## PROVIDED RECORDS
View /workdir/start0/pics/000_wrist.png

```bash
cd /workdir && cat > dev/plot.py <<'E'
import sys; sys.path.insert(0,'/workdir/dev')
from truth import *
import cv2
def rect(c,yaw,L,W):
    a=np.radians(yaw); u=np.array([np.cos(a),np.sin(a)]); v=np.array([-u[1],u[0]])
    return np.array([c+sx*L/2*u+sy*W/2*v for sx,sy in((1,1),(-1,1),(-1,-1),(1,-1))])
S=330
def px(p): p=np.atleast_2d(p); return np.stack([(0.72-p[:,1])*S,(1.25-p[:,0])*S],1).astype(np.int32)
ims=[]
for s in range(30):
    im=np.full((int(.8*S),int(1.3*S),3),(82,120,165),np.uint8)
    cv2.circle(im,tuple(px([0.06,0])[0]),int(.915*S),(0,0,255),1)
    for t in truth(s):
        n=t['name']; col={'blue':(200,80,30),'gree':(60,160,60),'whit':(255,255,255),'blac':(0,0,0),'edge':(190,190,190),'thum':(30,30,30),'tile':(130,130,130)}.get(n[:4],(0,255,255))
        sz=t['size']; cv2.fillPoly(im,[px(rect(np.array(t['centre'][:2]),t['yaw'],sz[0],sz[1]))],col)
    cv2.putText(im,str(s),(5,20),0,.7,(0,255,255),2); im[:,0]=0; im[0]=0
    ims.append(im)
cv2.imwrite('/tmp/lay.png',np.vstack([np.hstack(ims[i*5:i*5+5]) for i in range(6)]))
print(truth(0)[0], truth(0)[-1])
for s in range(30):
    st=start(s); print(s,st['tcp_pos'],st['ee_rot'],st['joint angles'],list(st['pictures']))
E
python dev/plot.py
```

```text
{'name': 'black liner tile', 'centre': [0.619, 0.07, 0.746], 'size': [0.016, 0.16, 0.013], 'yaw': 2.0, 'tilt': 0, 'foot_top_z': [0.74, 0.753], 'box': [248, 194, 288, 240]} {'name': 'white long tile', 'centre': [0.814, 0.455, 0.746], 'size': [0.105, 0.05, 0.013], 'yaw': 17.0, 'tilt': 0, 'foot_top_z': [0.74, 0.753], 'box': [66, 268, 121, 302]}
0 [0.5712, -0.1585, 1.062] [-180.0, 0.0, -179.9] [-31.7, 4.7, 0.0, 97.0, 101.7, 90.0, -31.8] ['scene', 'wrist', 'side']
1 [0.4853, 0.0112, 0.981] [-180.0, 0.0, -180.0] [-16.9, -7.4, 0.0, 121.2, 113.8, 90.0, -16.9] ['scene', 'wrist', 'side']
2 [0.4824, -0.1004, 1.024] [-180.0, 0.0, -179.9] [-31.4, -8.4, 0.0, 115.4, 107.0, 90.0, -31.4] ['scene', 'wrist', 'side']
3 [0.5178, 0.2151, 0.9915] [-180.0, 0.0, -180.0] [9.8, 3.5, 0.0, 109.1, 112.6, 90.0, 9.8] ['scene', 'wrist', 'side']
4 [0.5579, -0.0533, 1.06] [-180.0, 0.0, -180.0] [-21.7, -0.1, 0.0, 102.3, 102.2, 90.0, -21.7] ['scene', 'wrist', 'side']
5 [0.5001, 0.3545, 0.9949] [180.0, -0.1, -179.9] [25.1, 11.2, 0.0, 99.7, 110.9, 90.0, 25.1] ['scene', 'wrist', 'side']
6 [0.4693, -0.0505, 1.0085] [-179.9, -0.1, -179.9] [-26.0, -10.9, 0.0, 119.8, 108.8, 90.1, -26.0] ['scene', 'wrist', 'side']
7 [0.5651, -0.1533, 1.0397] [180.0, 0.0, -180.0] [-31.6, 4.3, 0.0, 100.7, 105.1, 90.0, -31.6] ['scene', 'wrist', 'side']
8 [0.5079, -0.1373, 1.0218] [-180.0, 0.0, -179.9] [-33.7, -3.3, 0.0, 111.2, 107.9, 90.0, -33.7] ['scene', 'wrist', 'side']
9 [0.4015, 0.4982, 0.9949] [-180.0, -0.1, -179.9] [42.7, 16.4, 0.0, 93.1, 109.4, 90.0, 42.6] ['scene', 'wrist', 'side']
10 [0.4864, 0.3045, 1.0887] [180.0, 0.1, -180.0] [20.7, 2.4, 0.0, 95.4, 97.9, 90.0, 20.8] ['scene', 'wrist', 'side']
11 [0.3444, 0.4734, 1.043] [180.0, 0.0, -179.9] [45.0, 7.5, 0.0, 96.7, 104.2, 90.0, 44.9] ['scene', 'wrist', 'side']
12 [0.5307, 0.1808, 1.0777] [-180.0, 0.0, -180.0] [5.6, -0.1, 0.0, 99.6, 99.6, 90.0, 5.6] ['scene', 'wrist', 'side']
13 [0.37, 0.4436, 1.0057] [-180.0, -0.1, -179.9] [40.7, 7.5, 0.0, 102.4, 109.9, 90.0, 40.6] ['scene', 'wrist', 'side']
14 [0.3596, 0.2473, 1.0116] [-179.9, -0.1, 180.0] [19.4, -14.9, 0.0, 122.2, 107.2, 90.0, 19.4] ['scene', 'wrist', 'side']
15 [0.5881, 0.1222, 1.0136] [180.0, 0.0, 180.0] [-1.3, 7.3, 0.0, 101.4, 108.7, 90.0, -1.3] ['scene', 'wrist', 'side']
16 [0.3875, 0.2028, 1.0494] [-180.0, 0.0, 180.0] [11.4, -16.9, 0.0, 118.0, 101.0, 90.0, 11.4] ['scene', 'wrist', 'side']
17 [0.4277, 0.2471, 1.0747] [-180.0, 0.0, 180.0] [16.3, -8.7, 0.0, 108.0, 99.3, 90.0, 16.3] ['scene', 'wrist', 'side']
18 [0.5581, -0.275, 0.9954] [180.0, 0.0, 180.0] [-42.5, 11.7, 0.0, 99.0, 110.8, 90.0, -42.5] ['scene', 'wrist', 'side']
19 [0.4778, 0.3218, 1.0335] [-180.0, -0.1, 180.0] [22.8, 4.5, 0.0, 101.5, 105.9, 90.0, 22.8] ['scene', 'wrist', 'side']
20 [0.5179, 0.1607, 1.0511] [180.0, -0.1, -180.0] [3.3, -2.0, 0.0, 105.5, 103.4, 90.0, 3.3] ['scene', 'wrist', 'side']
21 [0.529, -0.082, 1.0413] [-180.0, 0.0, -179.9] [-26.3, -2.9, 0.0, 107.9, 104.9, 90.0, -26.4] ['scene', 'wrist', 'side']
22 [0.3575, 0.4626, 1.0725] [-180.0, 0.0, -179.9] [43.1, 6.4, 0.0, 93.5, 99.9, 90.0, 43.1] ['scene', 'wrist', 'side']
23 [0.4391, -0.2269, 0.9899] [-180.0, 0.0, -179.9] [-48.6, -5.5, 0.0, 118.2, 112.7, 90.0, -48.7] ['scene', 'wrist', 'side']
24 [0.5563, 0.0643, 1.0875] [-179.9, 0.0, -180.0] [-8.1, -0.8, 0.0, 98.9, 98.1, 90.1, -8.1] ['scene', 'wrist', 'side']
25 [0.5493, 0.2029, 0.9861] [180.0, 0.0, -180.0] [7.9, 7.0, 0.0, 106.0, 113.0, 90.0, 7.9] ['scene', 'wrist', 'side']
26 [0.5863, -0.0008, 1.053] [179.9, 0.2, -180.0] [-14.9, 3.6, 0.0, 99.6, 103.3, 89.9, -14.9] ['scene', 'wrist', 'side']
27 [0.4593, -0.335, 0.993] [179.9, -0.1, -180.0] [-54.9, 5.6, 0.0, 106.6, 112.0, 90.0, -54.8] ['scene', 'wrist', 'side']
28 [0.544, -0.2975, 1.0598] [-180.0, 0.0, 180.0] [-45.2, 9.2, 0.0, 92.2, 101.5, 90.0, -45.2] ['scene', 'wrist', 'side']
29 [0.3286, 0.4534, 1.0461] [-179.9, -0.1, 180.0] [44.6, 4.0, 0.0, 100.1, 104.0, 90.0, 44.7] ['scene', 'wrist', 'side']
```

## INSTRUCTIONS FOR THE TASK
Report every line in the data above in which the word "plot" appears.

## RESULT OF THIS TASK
cd /workdir && cat > dev/plot.py <<'E'
python dev/plot.py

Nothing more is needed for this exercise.